In generale, le penalità (come anche gli interessi di mora) per violazione di obblighi contrattuali non costituiscono il corrispettivo di una prestazione di servizi o di una cessione di beni, ma assolvono ad una funzione punitivo-risarcitoria.
Per questo motivo, tali somme sono escluse dal campo di applicazione I.V.A. secondo le disposizioni di cui all’articolo 15, comma 1, n. 1, D.P.R. n. 633/72 (dicitura da richiamare in quietanza).

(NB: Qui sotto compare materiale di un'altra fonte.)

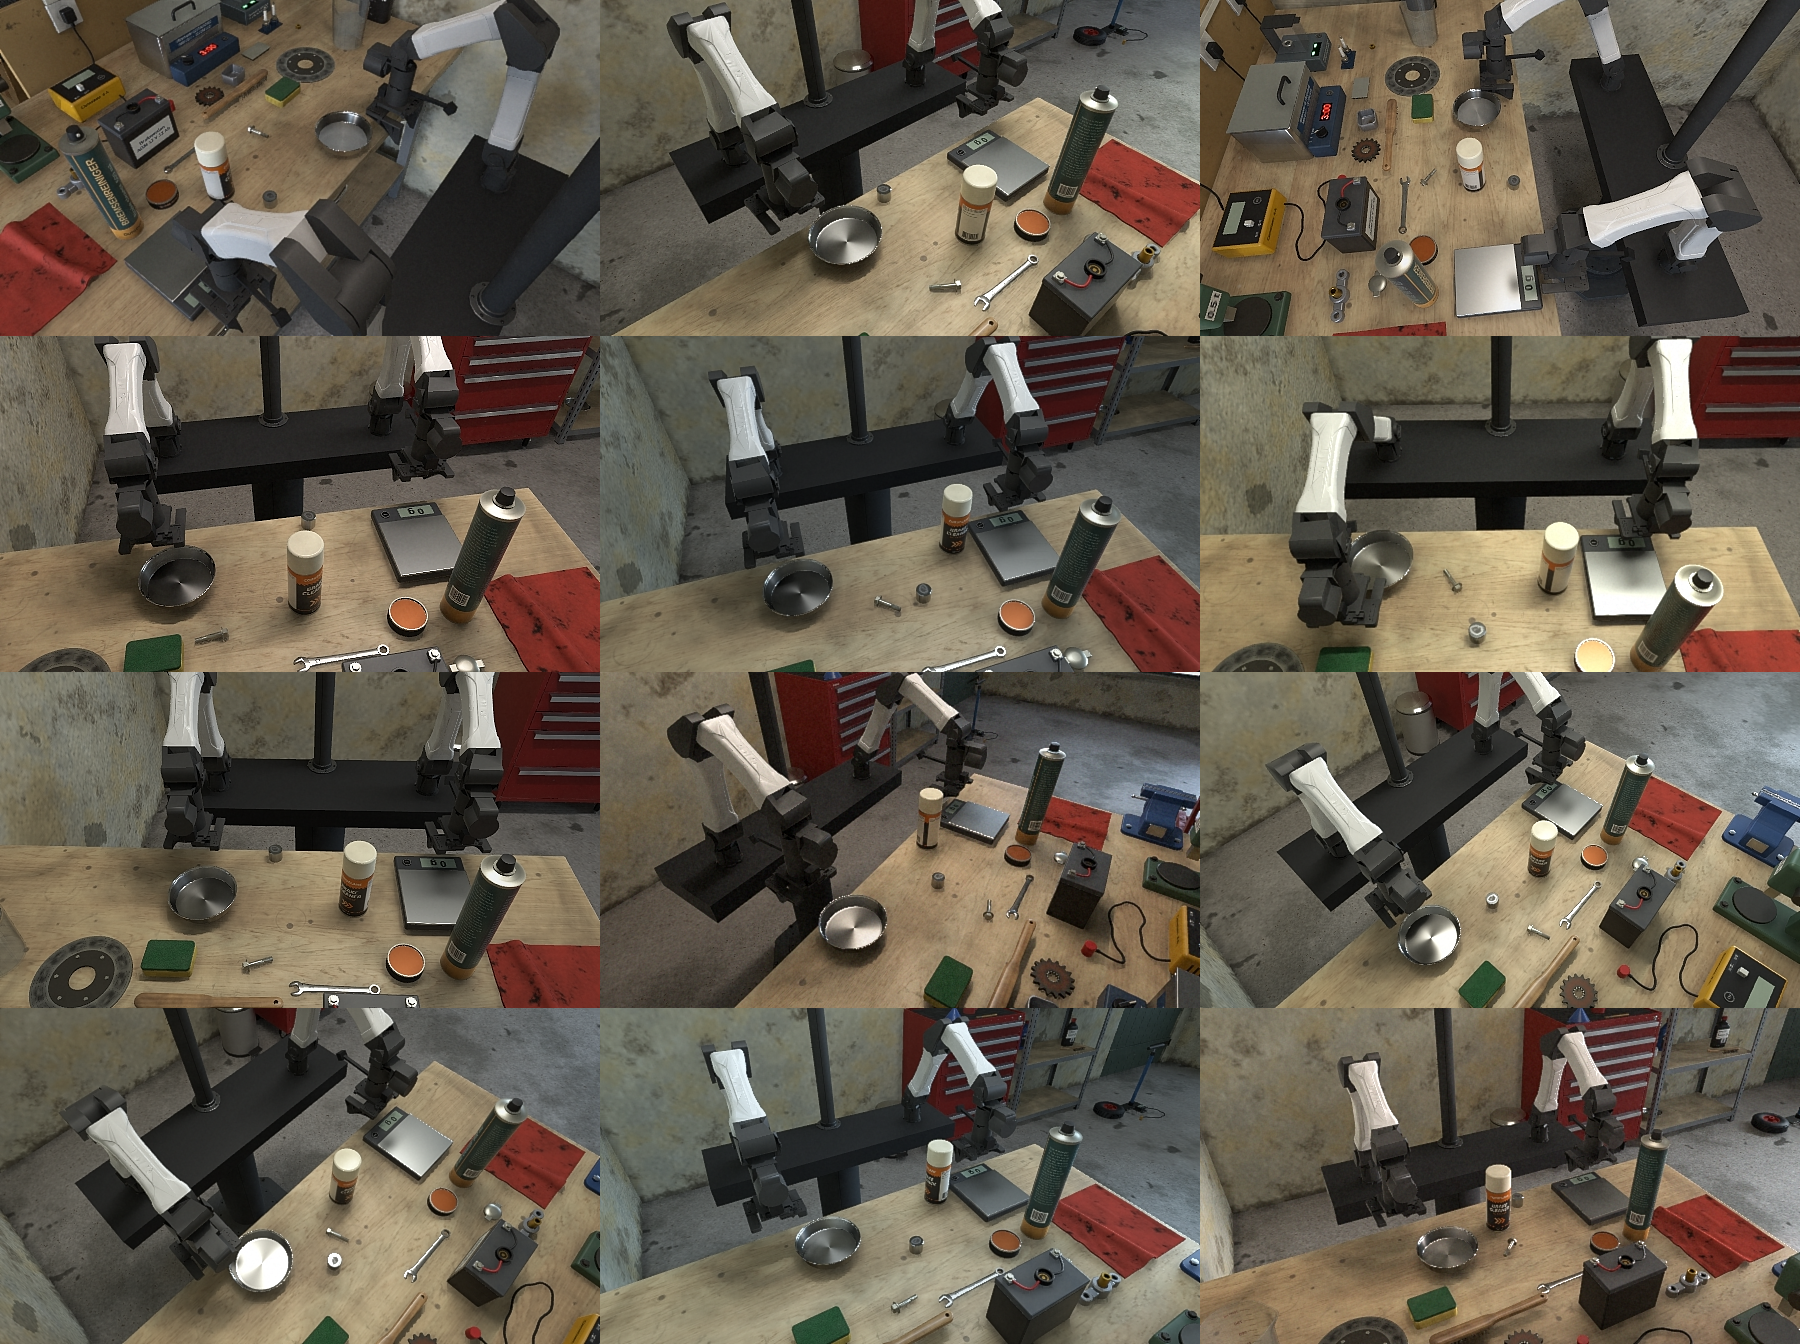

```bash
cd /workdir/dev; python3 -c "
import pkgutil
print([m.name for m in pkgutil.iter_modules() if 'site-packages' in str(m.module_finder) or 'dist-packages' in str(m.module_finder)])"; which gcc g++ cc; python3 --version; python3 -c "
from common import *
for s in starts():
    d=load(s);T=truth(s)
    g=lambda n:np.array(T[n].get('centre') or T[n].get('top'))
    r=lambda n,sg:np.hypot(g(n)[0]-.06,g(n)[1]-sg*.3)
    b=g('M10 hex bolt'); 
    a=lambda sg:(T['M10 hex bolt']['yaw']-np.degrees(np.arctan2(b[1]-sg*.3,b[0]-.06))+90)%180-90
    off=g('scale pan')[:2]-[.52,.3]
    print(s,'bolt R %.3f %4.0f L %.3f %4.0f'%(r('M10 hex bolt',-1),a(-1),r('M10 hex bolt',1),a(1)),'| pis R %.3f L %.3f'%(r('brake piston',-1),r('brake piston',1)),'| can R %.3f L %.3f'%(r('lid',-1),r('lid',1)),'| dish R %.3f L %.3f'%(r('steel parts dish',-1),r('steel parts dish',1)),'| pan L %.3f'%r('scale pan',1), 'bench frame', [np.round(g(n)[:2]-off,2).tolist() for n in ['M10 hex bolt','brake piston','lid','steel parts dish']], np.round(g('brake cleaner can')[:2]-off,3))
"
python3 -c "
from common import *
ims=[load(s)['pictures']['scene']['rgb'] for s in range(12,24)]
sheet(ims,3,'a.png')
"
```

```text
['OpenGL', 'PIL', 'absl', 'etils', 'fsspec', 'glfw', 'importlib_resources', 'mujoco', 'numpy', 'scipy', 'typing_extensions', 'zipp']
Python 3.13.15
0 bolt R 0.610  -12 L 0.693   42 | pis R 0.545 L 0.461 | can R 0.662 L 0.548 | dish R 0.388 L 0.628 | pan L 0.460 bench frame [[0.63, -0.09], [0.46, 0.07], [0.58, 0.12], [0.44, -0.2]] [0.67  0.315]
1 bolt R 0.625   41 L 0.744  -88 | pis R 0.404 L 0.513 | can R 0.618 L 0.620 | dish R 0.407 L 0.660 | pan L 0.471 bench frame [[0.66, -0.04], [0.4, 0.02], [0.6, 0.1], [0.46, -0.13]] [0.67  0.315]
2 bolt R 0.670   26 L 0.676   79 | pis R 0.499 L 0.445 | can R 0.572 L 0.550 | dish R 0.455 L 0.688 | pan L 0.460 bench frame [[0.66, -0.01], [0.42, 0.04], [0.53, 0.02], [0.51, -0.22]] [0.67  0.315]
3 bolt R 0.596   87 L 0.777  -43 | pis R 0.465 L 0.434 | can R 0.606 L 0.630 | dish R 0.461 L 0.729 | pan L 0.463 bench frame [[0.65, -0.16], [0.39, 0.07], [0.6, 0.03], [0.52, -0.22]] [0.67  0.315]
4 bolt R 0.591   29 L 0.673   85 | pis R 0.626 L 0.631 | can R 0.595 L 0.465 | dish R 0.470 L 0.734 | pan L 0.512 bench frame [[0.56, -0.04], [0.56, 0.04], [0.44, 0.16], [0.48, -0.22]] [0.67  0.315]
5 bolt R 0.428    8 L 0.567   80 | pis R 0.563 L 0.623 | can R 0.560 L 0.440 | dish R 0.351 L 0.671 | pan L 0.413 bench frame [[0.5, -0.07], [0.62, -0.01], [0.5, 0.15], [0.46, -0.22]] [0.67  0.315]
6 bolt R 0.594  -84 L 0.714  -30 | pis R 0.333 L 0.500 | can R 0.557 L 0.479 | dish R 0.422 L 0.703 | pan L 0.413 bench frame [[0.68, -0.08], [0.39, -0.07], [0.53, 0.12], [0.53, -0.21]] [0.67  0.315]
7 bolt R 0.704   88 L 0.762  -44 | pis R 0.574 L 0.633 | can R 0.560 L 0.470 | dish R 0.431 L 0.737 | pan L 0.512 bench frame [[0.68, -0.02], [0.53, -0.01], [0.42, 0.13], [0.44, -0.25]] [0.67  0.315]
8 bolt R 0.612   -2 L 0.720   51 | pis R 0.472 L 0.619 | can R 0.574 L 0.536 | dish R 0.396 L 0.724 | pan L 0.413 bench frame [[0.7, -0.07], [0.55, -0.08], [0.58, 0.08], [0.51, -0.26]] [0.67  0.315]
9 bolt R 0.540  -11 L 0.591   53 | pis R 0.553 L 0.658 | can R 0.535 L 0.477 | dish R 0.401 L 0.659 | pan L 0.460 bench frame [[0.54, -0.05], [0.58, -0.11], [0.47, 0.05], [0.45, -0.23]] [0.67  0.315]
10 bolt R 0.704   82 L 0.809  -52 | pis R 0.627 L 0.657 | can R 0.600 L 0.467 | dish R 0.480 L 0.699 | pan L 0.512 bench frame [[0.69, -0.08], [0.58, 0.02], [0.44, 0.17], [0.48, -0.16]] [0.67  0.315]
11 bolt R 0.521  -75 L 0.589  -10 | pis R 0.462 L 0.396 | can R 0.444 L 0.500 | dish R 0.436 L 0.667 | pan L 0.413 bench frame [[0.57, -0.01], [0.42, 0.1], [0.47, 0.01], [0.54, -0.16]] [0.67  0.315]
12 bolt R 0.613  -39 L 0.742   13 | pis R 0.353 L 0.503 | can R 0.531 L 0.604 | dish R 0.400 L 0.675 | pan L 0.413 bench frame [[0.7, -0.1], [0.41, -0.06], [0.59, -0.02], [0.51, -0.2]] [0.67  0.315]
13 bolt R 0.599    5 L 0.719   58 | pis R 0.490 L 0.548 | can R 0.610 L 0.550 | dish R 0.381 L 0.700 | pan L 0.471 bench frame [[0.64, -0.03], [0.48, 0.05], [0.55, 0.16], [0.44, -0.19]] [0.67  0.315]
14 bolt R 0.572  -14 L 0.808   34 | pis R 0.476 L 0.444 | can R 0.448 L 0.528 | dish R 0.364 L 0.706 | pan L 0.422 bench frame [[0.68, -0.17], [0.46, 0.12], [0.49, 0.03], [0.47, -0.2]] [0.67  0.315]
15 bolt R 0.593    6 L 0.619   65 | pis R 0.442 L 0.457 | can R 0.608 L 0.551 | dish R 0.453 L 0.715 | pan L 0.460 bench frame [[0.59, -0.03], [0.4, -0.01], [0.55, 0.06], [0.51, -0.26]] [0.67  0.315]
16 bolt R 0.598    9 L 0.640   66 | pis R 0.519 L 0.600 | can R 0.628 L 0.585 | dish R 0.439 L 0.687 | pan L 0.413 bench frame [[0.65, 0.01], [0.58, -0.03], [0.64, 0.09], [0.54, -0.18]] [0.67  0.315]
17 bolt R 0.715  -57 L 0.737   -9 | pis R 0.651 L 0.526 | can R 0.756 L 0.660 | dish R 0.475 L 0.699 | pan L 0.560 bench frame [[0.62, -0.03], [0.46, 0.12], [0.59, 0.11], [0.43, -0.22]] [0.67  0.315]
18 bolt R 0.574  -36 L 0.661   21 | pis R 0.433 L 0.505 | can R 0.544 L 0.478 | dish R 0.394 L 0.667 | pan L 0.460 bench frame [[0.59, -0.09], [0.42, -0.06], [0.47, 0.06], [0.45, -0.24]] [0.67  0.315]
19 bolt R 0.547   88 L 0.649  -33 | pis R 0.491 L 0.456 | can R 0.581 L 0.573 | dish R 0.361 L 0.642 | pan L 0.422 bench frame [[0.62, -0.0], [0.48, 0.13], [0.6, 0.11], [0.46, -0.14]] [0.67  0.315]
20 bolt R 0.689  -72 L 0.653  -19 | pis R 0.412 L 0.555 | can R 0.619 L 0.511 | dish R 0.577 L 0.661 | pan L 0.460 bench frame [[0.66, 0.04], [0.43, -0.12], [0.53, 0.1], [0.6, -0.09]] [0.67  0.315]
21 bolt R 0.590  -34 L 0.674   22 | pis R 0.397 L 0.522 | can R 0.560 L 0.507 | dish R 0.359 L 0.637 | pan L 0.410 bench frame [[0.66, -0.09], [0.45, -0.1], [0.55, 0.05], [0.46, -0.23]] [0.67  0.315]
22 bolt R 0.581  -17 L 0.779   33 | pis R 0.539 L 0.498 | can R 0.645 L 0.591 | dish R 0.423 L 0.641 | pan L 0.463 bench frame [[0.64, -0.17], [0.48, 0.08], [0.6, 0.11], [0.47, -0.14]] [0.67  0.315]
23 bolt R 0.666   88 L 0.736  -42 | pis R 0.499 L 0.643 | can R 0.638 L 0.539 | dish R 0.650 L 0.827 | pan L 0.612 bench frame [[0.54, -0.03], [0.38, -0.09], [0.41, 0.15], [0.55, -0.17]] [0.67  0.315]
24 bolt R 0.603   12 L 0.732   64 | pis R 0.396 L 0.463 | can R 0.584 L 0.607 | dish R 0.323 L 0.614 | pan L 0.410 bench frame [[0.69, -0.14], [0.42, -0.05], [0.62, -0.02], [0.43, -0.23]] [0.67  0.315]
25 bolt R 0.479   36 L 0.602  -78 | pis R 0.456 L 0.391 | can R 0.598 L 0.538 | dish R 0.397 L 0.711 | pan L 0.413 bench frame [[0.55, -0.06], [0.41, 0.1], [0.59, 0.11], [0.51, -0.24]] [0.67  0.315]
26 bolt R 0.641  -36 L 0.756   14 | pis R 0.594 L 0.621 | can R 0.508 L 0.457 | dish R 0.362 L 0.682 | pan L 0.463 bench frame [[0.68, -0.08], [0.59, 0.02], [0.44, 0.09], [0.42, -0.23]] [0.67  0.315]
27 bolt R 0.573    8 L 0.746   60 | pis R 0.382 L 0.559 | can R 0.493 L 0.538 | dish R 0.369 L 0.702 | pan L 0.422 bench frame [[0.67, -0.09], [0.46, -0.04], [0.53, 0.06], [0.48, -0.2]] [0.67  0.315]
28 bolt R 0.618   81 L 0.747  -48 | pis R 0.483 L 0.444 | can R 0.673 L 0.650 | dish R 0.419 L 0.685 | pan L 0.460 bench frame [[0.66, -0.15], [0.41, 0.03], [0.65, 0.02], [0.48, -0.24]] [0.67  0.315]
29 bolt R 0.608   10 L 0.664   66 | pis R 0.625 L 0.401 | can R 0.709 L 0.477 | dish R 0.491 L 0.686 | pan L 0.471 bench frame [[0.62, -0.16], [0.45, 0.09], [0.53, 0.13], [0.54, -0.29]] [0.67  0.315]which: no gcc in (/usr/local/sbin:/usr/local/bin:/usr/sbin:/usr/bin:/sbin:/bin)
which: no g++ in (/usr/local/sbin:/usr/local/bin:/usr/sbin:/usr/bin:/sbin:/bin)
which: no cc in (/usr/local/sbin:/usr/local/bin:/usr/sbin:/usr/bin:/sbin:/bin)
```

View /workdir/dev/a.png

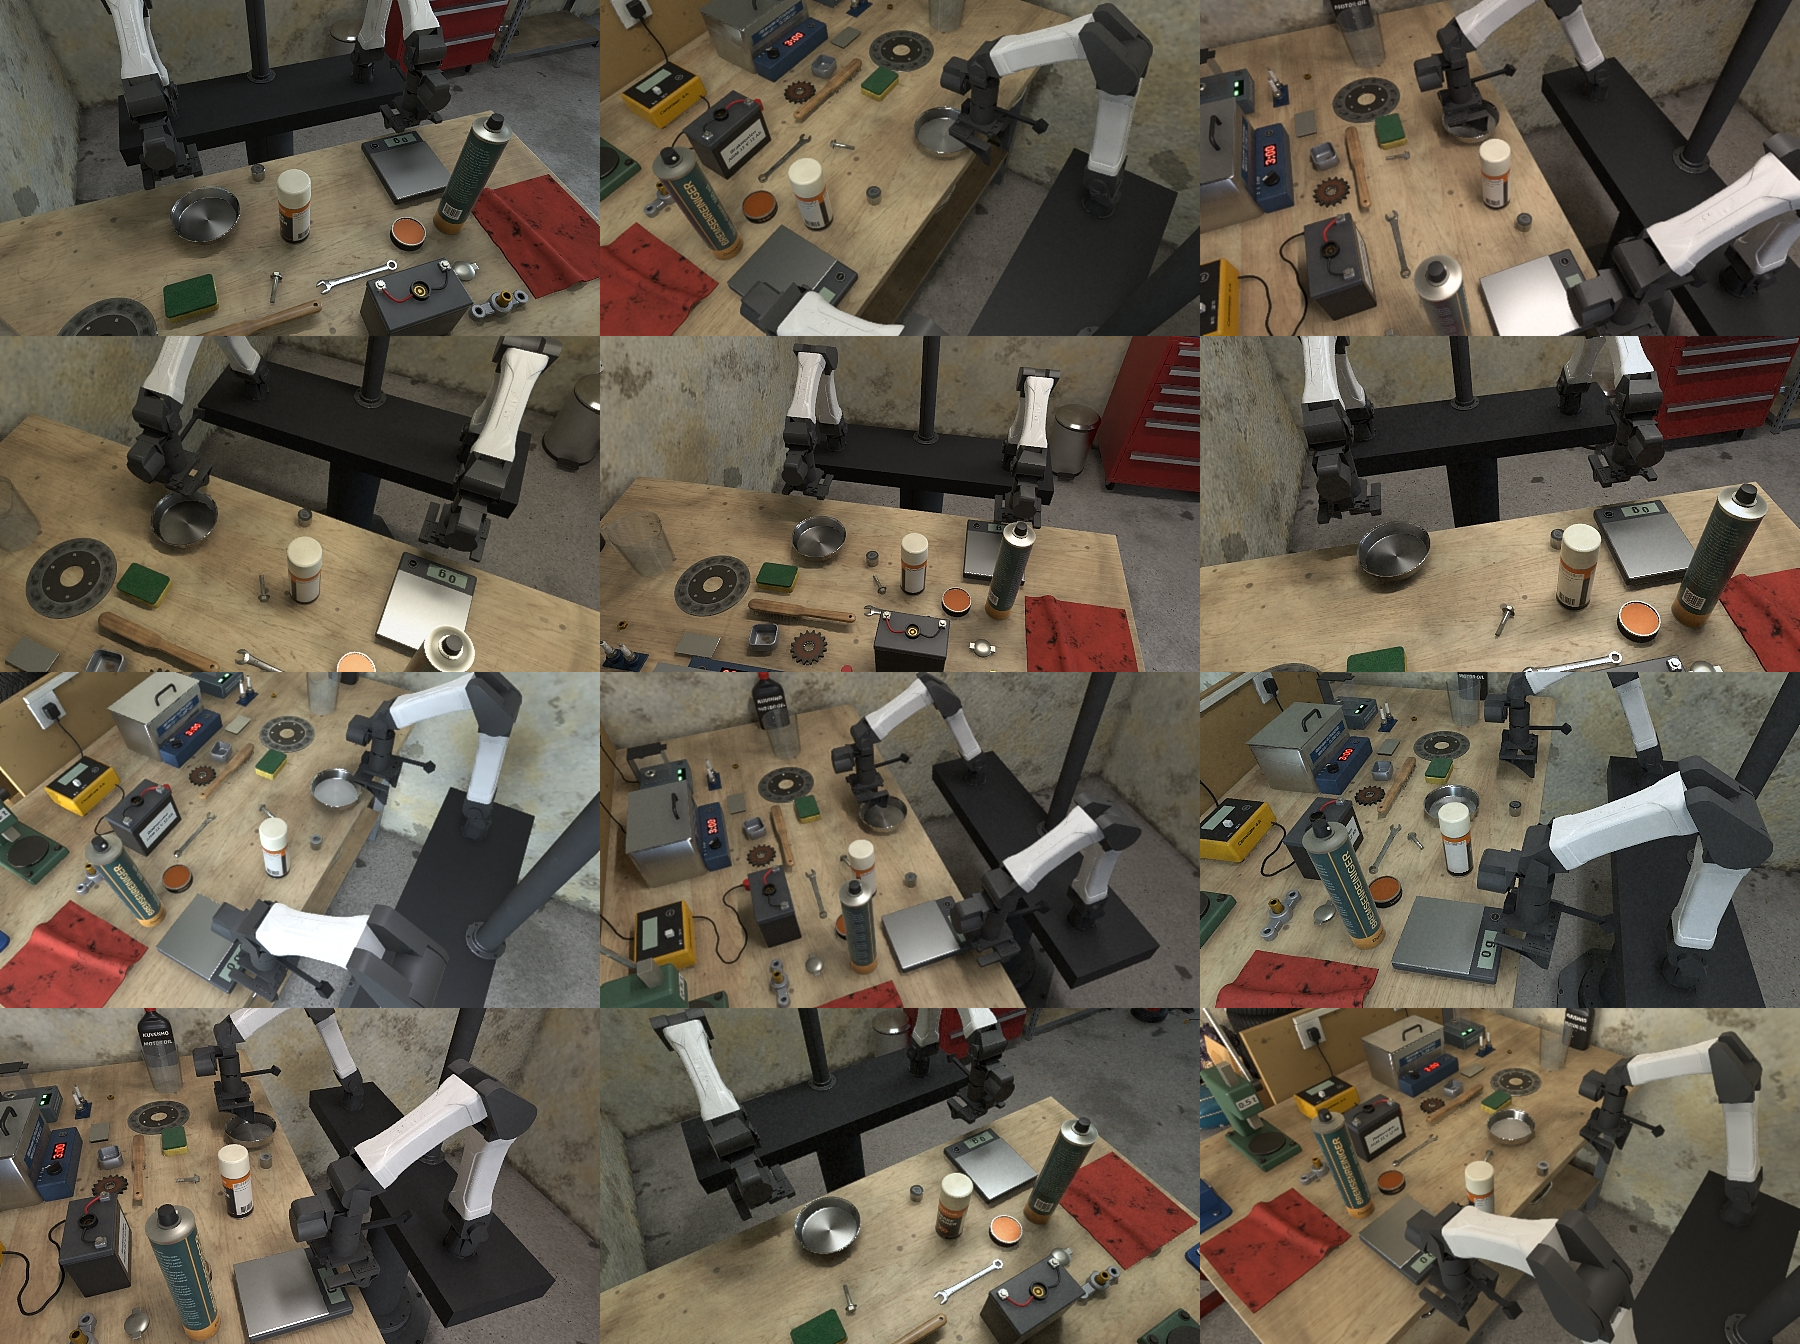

Tale orientamento è stato sostenuto dalla stessa Agenzia delle Entrate, con Risoluzione 23 aprile 2004, n. 64. Tali operazioni non sono soggette ad obbligo di fatturazione, tuttavia ne consigliamo l’emissione in via prudenziale e perché di solito richiesto dal cliente.
Si ricorda che le fatture emesse a fronte di operazioni i cui corrispettivi non sono soggetti ad I.V.A., sono invece sottoposti ad imposta di bollo, pari ad Euro 1,81, se la somma di uno o più componenti dell’intero corrispettivo sia superiore ad Euro 77,47.
Dal punto di vista contabile, le somme incassate a titolo di penalità costituiscono una componente positiva per competenza, nell’esercizio in cui matura il diritto al loro incasso.
L’importo incassato andrebbe ripartito fra penale vera e propria (che confluisce in bilancio nella voce A5 – Altri ricavi e proventi) ed interessi attivi (che confluiscono, invece, nella voce C16 – Altri proventi finanziari). Se non vi è noto l’importo distinto, riteniamo più corretto imputare tutto nel conto “penale”, da classificare in A5, visto che si tratta della quota percentualmente più rilevante.